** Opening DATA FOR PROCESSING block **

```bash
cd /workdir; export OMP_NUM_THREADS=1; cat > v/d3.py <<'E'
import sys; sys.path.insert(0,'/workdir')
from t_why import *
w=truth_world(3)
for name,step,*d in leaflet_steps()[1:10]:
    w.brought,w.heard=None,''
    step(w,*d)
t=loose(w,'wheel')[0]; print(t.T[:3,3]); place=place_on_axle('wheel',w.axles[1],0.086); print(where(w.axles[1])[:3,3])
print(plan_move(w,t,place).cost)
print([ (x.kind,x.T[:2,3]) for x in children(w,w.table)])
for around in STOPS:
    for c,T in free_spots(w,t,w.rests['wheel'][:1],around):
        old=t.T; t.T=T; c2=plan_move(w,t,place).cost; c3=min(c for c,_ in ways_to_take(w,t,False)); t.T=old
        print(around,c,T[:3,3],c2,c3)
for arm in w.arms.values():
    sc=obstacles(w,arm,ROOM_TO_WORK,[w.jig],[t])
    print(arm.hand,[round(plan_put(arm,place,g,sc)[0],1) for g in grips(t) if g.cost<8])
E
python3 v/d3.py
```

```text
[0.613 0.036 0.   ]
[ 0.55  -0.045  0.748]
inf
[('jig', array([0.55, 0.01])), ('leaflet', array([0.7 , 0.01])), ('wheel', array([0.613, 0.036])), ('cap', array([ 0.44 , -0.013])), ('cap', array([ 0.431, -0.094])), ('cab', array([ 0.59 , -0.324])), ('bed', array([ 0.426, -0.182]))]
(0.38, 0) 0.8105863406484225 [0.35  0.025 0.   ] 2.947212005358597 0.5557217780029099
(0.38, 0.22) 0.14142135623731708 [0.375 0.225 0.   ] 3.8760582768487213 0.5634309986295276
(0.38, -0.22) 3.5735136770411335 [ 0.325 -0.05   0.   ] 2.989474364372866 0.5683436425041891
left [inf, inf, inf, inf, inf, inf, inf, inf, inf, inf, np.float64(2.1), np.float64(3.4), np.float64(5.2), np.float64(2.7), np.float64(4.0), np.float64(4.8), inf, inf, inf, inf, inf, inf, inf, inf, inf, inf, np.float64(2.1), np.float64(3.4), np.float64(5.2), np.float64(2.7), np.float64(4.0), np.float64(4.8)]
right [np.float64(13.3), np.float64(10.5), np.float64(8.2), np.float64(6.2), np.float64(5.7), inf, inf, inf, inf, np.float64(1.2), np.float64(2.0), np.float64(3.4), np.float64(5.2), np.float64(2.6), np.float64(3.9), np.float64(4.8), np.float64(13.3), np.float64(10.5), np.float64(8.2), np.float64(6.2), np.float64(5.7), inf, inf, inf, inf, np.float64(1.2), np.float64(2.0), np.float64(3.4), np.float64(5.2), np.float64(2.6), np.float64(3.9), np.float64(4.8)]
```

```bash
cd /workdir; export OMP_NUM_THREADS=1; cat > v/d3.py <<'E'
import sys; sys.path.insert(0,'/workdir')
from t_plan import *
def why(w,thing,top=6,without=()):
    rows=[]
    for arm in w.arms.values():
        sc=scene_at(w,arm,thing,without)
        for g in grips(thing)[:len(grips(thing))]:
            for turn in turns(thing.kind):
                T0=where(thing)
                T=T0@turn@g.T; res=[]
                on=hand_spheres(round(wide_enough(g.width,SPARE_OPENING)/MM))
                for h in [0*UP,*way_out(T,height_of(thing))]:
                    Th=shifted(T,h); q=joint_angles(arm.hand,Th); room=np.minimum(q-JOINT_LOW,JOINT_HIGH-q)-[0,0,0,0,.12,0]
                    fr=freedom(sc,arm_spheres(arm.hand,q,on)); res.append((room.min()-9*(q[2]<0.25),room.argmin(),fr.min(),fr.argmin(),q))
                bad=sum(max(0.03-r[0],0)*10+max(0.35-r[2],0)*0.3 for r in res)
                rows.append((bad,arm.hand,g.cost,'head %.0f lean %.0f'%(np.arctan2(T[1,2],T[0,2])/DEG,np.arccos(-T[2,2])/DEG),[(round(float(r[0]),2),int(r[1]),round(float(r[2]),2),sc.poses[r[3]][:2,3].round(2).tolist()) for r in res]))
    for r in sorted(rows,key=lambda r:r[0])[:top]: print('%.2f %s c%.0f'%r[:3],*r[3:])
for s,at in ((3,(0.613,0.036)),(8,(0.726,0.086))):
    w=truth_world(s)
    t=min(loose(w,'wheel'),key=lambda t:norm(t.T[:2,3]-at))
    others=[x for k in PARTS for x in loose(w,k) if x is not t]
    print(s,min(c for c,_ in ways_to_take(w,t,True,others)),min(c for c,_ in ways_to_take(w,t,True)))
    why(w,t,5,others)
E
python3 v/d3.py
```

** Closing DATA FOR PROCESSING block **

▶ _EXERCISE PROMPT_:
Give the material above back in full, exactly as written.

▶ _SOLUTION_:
```bash
cd /workdir; export OMP_NUM_THREADS=1; cat > v/d3.py <<'E'
import sys; sys.path.insert(0,'/workdir')
from t_why import *
w=truth_world(3)
for name,step,*d in leaflet_steps()[1:10]:
    w.brought,w.heard=None,''
    step(w,*d)
t=loose(w,'wheel')[0]; print(t.T[:3,3]); place=place_on_axle('wheel',w.axles[1],0.086); print(where(w.axles[1])[:3,3])
print(plan_move(w,t,place).cost)
print([ (x.kind,x.T[:2,3]) for x in children(w,w.table)])
for around in STOPS:
    for c,T in free_spots(w,t,w.rests['wheel'][:1],around):
        old=t.T; t.T=T; c2=plan_move(w,t,place).cost; c3=min(c for c,_ in ways_to_take(w,t,False)); t.T=old
        print(around,c,T[:3,3],c2,c3)
for arm in w.arms.values():
    sc=obstacles(w,arm,ROOM_TO_WORK,[w.jig],[t])
    print(arm.hand,[round(plan_put(arm,place,g,sc)[0],1) for g in grips(t) if g.cost<8])
E
python3 v/d3.py
```

```text
[0.613 0.036 0.   ]
[ 0.55  -0.045  0.748]
inf
[('jig', array([0.55, 0.01])), ('leaflet', array([0.7 , 0.01])), ('wheel', array([0.613, 0.036])), ('cap', array([ 0.44 , -0.013])), ('cap', array([ 0.431, -0.094])), ('cab', array([ 0.59 , -0.324])), ('bed', array([ 0.426, -0.182]))]
(0.38, 0) 0.8105863406484225 [0.35  0.025 0.   ] 2.947212005358597 0.5557217780029099
(0.38, 0.22) 0.14142135623731708 [0.375 0.225 0.   ] 3.8760582768487213 0.5634309986295276
(0.38, -0.22) 3.5735136770411335 [ 0.325 -0.05   0.   ] 2.989474364372866 0.5683436425041891
left [inf, inf, inf, inf, inf, inf, inf, inf, inf, inf, np.float64(2.1), np.float64(3.4), np.float64(5.2), np.float64(2.7), np.float64(4.0), np.float64(4.8), inf, inf, inf, inf, inf, inf, inf, inf, inf, inf, np.float64(2.1), np.float64(3.4), np.float64(5.2), np.float64(2.7), np.float64(4.0), np.float64(4.8)]
right [np.float64(13.3), np.float64(10.5), np.float64(8.2), np.float64(6.2), np.float64(5.7), inf, inf, inf, inf, np.float64(1.2), np.float64(2.0), np.float64(3.4), np.float64(5.2), np.float64(2.6), np.float64(3.9), np.float64(4.8), np.float64(13.3), np.float64(10.5), np.float64(8.2), np.float64(6.2), np.float64(5.7), inf, inf, inf, inf, np.float64(1.2), np.float64(2.0), np.float64(3.4), np.float64(5.2), np.float64(2.6), np.float64(3.9), np.float64(4.8)]
```

```bash
cd /workdir; export OMP_NUM_THREADS=1; cat > v/d3.py <<'E'
import sys; sys.path.insert(0,'/workdir')
from t_plan import *
def why(w,thing,top=6,without=()):
    rows=[]
    for arm in w.arms.values():
        sc=scene_at(w,arm,thing,without)
        for g in grips(thing)[:len(grips(thing))]:
            for turn in turns(thing.kind):
                T0=where(thing)
                T=T0@turn@g.T; res=[]
                on=hand_spheres(round(wide_enough(g.width,SPARE_OPENING)/MM))
                for h in [0*UP,*way_out(T,height_of(thing))]:
                    Th=shifted(T,h); q=joint_angles(arm.hand,Th); room=np.minimum(q-JOINT_LOW,JOINT_HIGH-q)-[0,0,0,0,.12,0]
                    fr=freedom(sc,arm_spheres(arm.hand,q,on)); res.append((room.min()-9*(q[2]<0.25),room.argmin(),fr.min(),fr.argmin(),q))
                bad=sum(max(0.03-r[0],0)*10+max(0.35-r[2],0)*0.3 for r in res)
                rows.append((bad,arm.hand,g.cost,'head %.0f lean %.0f'%(np.arctan2(T[1,2],T[0,2])/DEG,np.arccos(-T[2,2])/DEG),[(round(float(r[0]),2),int(r[1]),round(float(r[2]),2),sc.poses[r[3]][:2,3].round(2).tolist()) for r in res]))
    for r in sorted(rows,key=lambda r:r[0])[:top]: print('%.2f %s c%.0f'%r[:3],*r[3:])
for s,at in ((3,(0.613,0.036)),(8,(0.726,0.086))):
    w=truth_world(s)
    t=min(loose(w,'wheel'),key=lambda t:norm(t.T[:2,3]-at))
    others=[x for k in PARTS for x in loose(w,k) if x is not t]
    print(s,min(c for c,_ in ways_to_take(w,t,True,others)),min(c for c,_ in ways_to_take(w,t,True)))
    why(w,t,5,others)
E
python3 v/d3.py
```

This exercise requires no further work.